Julio A. Ramirez
PhD, University of Texas at Austin, 1983
MS, University of Texas at El Paso, 1978
BS, Universidad Nacional Autonoma de Mexico, 1977
Julio Ramirez has had an outstanding career as a university educator, researcher, and National Science Foundation Center Director. He has received numerous national awards for his teaching, research and service to professional organizations. He has made many lasting contributions to the structural engineering profession, particularly in the field of earthquake engineering.
Experiencing earthquakes as a child instilled a lifelong curiosity as to how people and buildings survive the earth’s tremors. He chose concrete as one of the three picks for an assistantship. That choice and studying under the guidance of Professor John Breen were career door openers for Ramirez. Throughout his career, he has focused on shear response of reinforced and prestressed concrete structures.
From 2009 to 2014, Ramirez served as director for NSF's George E. Brown Jr. Network for Earthquake Engineering Simulation (NEES), a $105 million grant aimed at mitigating earthquake damage. The impact of NEES has been felt on the development of future earthquake engineering researchers as well as practicing engineers.
In 2016, Purdue University was awarded a five-year, $4.1 million grant by the National Science Foundation to help coordinate a national initiative aimed at minimizing damage to physical civil infrastructure.

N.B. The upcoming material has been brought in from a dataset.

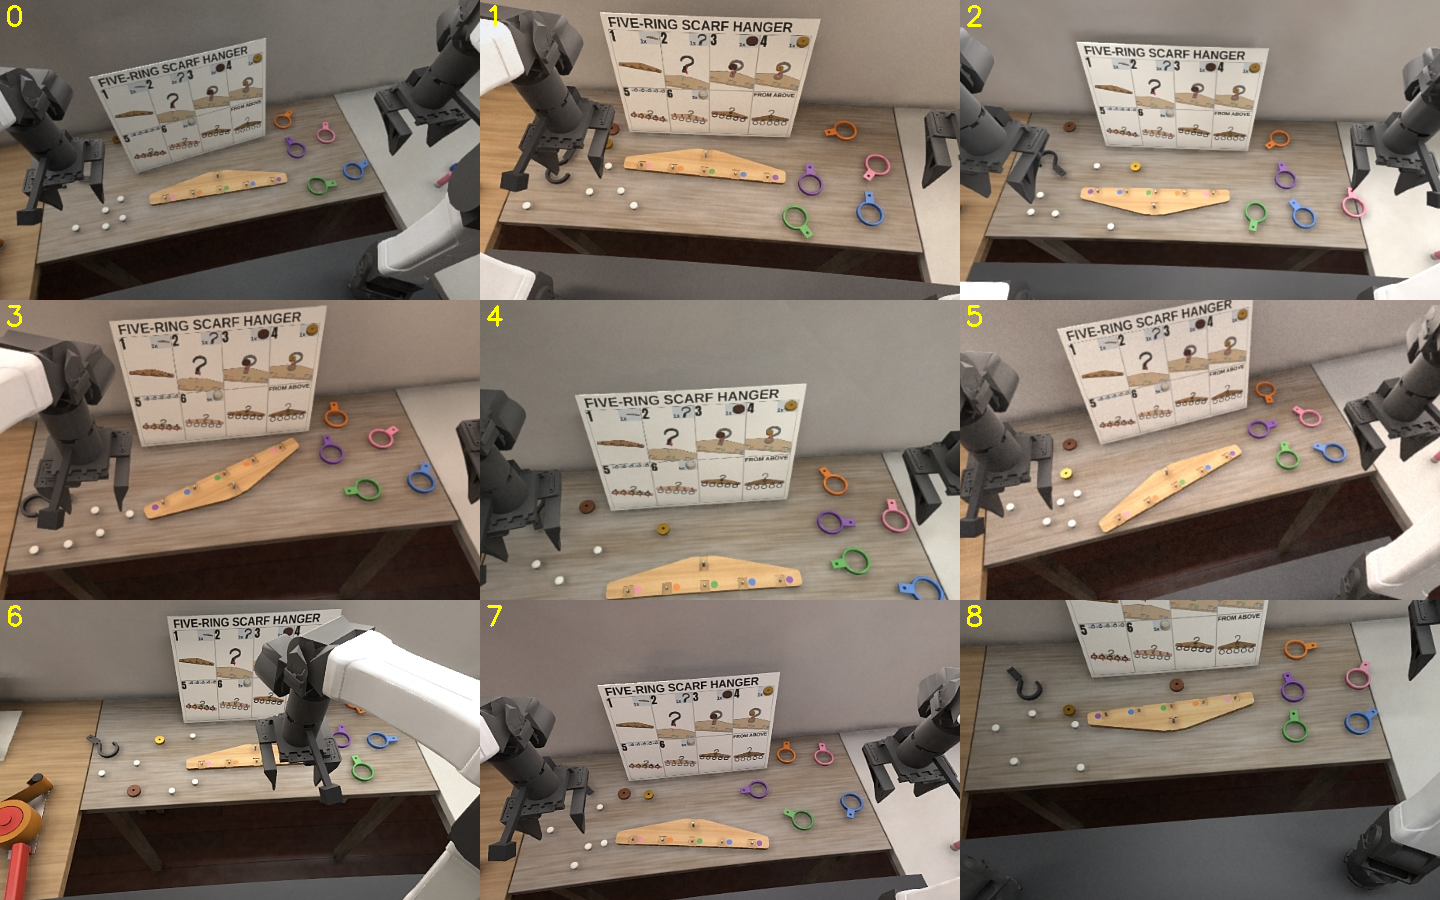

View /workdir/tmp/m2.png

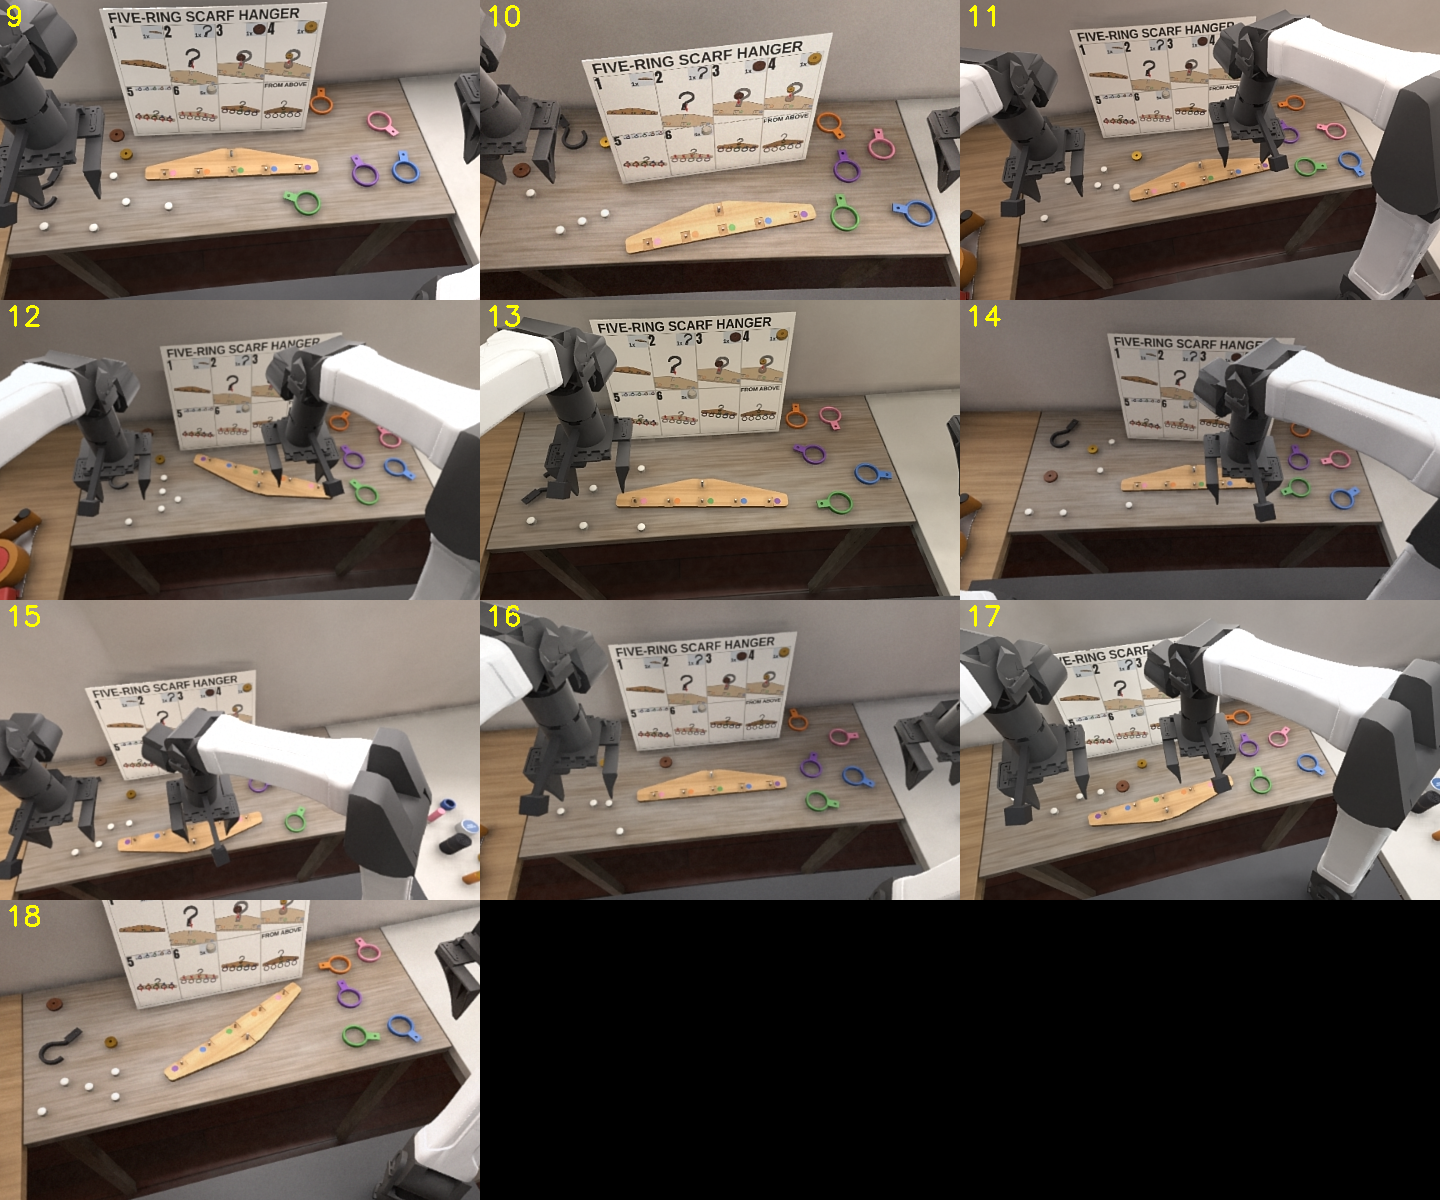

A Purdue team led by Ramirez is directing the Network Coordination Office for the National Hazards Engineering Research Infrastructure (NHERI) effort by Engineers and Scientists to investigate methods for making civil infrastructure safer and making communities more resilient. Center partners include UT Austin, under the direction of co-PI Professor Ellen Rathje.
The community of NEES researchers, educators, and students encompasses a large group of universities, industry partners, and research institutions in the United States and abroad. Already, more than 4,000 citations of NEES work bear testimony to the efforts of the NEES community.
To date, more than 400 multi-year, multi-investigator projects have been completed or are in progress at NEES sites. These projects have produced a wealth of valuable experimental data and continue to produce transformational research and outcomes that impact engineering practice from analytical models to design guidelines and codes.
In addition, Ramirez serves on code-writing committees and has testified before Congress, emphasizing the crucial value of reinstating federal research funding devoted to mitigating earthquake damage to the nation’s infrastructure.